There isn't even a moment's consideration that all this luxury might be too good for somebody. I think that's why it works. The attentive casualness of the staff, too, keeps it from titling over into stuffy. Sit down and dine in your club, whoever you are.

Yet for all its casual welcoming, the door accessing The Pied Piper directly from Market Street is usually locked. To reach the bar and its eponymous (slightly-)famous painting you have to walk over to the entrance to the Palace hotel, step inside, and go down and around.

It's not difficult, but it's counterintuitive, and it serves to completely cut The Pied Piper off from the city it's in. There are no windows; no natural light. Aside from that one locked and distant door, the Pied Piper is in a world of its own. A San Francisco institution completely cut off from San Francisco.

And really, who wants to ruin all this with a view of Market Street? It's cold out there, and dark. As I walked towards The Pied Piper that night, a man was standing among the shivering tourists singing out "Please help me, I'm dying, and it don't feel nice!" in a rhythmic pattern over and over again.

Everybody on the street looked away. Now, a dive bar can absorb that kind of thing into its character. But The Pied Piper can't compete with such reality. Its illusion grows brittle at the touch of outside air. It has to be hermetically sealed if it is to survive.

Enjoy the fantasy. You're paying for it.
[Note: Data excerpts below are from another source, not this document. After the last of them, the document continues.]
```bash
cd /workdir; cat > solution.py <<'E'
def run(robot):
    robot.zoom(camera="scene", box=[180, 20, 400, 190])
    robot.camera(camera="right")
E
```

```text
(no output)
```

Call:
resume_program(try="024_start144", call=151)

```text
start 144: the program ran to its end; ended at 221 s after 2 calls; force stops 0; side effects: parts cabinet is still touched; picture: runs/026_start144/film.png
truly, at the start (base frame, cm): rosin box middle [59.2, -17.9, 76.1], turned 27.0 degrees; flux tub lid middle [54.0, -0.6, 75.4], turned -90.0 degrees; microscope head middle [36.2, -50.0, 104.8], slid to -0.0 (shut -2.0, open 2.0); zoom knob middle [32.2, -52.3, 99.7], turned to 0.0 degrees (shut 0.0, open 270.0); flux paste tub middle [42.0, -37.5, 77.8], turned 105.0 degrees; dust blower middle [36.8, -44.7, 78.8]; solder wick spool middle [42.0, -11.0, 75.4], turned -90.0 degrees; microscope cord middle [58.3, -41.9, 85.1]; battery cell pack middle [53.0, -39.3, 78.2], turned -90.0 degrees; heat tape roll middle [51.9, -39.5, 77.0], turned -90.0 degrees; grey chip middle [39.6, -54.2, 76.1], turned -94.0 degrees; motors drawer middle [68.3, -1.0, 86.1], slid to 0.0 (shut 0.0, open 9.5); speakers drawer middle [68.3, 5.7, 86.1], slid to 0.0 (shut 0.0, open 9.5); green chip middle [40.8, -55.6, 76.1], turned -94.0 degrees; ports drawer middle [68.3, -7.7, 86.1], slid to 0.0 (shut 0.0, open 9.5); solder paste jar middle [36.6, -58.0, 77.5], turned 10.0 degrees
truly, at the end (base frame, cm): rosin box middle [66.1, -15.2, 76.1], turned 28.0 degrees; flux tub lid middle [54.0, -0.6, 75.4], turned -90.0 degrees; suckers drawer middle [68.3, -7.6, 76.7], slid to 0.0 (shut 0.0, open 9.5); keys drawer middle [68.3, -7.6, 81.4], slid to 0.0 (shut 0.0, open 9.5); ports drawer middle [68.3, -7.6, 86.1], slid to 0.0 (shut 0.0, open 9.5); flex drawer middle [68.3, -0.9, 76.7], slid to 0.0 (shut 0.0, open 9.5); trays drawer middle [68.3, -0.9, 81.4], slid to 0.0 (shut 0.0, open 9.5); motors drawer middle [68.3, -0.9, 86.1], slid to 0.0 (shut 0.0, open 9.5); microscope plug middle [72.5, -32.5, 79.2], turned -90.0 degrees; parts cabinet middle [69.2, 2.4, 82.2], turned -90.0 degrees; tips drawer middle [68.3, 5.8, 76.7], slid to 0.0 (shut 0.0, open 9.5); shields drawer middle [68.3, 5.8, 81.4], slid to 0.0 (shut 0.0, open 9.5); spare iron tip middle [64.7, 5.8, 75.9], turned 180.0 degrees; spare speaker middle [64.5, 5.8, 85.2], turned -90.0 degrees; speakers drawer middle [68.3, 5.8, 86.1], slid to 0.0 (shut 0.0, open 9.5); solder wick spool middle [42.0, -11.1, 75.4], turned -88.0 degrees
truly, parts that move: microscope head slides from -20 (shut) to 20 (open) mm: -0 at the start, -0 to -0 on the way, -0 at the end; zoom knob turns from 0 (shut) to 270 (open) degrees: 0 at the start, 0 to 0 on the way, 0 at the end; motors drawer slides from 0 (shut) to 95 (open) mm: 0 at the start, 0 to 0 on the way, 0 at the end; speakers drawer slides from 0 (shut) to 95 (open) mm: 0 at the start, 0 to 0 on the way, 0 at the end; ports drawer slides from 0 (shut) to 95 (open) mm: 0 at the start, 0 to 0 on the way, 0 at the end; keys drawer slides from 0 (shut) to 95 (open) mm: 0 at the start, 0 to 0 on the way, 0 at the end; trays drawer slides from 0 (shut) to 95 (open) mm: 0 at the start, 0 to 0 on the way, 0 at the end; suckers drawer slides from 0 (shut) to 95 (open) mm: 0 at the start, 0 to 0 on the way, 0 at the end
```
This is the land of $14 cocktails and $20 hamburgers.

Is it worth it? Well the Market Gimlet — a cucumber twist on a classic — is simply superb. Sadly my second cocktail, "The Last Cocktail" (Bombay Sapphire, lemon juice, pear juice, rosemary syrup, prosecco), which the server told me is one of the bar's most popular, was a complete misfire. It was fizzy and uncoordinated. I sent it back, which I almost never do. To its credit, the staff accepted it gracefully. Just like Bertie Wooster would have done.

The food is likewise hit or miss. Never bad, but much that I feel could be better. Many of the bars that have such trouble getting this atmosphere have much stronger kitchens.

Yet for all its weaknesses, The Pied Piper gets a gold star for its one truly essential task: preserving the aesthetic. The beauty of an environment like this, luxurious and isolated, is that it allows everyone — except the servers — to forget that we're all singing for our supper somehow.

It's a wonderful experience. Yet I can't get the singing beggar out of my head tonight. Someone said "I'm dying" and I ignored him to go get a drink. I long to walk up to other customers and ask, "If you were out on the street and needed to get attention so you could survive, what would your schtick be? How would you ask? What would you do or say to keep people like you and me from averting our eyes?"

But I don't say anything. I decide not to break the illusion. I'm not sure why. It's unlike me. Perhaps it's that this isn't a crowd like you find in so many other bars, where a question this out of left field would be seen as part of the night's entertainment, rather than an existential challenge. Barmy and Tuppy don't consider such things. Or maybe I'm just tired. I feel like I've let the singing guy down though, although that's absurd. He wasn't asking for an inquiry into the human condition. He was asking for help. Just what do I owe him?